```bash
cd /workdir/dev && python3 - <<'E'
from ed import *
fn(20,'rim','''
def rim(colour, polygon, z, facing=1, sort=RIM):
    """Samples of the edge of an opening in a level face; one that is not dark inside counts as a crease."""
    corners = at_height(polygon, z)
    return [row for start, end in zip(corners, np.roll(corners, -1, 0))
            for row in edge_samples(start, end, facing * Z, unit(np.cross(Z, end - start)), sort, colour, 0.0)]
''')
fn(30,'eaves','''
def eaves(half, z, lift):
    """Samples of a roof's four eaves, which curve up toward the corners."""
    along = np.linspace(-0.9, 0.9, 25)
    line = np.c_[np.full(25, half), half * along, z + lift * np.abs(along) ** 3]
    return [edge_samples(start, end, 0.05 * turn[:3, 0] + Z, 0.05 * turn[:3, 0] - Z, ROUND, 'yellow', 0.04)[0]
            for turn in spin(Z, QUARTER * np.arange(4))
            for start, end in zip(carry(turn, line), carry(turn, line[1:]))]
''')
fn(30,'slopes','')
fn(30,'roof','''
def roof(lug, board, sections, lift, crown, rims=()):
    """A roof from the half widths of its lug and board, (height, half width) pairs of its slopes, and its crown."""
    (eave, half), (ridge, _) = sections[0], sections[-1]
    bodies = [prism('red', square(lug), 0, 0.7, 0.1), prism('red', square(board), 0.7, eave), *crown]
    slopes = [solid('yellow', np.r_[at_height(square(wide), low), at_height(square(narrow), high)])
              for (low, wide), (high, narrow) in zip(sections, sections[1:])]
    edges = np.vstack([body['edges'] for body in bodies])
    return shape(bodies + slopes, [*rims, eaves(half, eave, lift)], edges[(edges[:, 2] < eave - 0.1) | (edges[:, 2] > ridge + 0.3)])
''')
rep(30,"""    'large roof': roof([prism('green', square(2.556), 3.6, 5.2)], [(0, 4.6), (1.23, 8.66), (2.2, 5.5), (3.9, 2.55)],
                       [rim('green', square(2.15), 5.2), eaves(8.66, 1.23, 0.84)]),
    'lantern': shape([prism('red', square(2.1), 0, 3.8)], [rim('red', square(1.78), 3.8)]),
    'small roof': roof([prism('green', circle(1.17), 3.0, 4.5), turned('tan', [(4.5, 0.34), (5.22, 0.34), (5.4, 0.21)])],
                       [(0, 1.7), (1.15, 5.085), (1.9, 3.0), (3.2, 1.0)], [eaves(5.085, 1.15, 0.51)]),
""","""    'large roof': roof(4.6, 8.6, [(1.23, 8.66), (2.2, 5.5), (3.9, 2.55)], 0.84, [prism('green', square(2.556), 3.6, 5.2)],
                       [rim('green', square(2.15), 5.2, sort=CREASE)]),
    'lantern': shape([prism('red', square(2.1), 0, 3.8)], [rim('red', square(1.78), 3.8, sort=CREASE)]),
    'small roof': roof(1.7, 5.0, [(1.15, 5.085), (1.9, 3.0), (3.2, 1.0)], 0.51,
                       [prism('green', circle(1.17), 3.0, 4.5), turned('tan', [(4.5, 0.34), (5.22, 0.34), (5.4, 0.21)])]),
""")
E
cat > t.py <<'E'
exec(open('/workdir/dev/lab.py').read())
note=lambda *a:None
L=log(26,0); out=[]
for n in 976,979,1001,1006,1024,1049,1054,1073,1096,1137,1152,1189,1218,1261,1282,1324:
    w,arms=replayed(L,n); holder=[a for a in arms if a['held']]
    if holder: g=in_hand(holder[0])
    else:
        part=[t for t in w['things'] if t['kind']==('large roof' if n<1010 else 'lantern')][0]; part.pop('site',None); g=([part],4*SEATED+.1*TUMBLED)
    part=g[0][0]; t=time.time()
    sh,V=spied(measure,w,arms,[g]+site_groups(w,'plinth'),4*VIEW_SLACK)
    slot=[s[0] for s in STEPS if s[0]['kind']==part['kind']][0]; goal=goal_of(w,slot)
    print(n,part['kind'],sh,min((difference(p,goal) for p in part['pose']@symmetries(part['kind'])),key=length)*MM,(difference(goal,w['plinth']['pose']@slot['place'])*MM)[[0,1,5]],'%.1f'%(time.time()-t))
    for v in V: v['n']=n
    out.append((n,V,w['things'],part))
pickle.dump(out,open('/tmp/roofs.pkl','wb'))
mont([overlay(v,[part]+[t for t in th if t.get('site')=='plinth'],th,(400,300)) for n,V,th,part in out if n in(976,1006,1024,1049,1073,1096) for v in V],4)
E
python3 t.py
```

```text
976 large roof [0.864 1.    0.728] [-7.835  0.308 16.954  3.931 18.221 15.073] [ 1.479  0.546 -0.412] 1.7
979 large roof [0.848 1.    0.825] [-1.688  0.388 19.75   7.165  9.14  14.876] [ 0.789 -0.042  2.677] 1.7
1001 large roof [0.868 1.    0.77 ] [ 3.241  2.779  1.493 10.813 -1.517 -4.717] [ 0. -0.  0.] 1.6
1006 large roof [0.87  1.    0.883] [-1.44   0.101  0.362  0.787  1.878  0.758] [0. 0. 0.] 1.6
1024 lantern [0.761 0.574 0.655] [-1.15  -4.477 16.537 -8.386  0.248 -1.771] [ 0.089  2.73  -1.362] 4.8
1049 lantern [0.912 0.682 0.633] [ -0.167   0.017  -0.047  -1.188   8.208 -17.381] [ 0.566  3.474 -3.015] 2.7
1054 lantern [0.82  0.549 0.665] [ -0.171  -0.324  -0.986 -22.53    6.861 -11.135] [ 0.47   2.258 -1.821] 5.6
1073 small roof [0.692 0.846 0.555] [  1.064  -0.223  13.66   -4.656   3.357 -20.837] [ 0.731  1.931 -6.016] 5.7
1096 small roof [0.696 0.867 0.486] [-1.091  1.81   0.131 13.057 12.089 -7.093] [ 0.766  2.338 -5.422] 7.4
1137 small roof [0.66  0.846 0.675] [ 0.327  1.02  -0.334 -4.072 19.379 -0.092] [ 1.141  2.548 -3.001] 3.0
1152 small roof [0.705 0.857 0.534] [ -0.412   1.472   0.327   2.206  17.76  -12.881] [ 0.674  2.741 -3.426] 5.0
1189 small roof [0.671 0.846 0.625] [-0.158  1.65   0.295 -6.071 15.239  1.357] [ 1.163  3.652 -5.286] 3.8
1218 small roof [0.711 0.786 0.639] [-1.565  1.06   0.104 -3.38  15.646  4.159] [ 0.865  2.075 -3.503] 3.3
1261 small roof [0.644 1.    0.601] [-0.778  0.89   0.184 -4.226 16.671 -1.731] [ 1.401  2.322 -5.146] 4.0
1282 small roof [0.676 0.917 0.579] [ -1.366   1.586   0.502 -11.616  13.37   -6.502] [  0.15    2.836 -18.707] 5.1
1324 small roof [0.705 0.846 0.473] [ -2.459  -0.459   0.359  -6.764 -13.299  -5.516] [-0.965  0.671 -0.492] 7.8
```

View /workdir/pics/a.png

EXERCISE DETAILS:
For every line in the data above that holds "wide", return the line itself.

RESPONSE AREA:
    slopes = [solid('yellow', np.r_[at_height(square(wide), low), at_height(square(narrow), high)])
              for (low, wide), (high, narrow) in zip(sections, sections[1:])]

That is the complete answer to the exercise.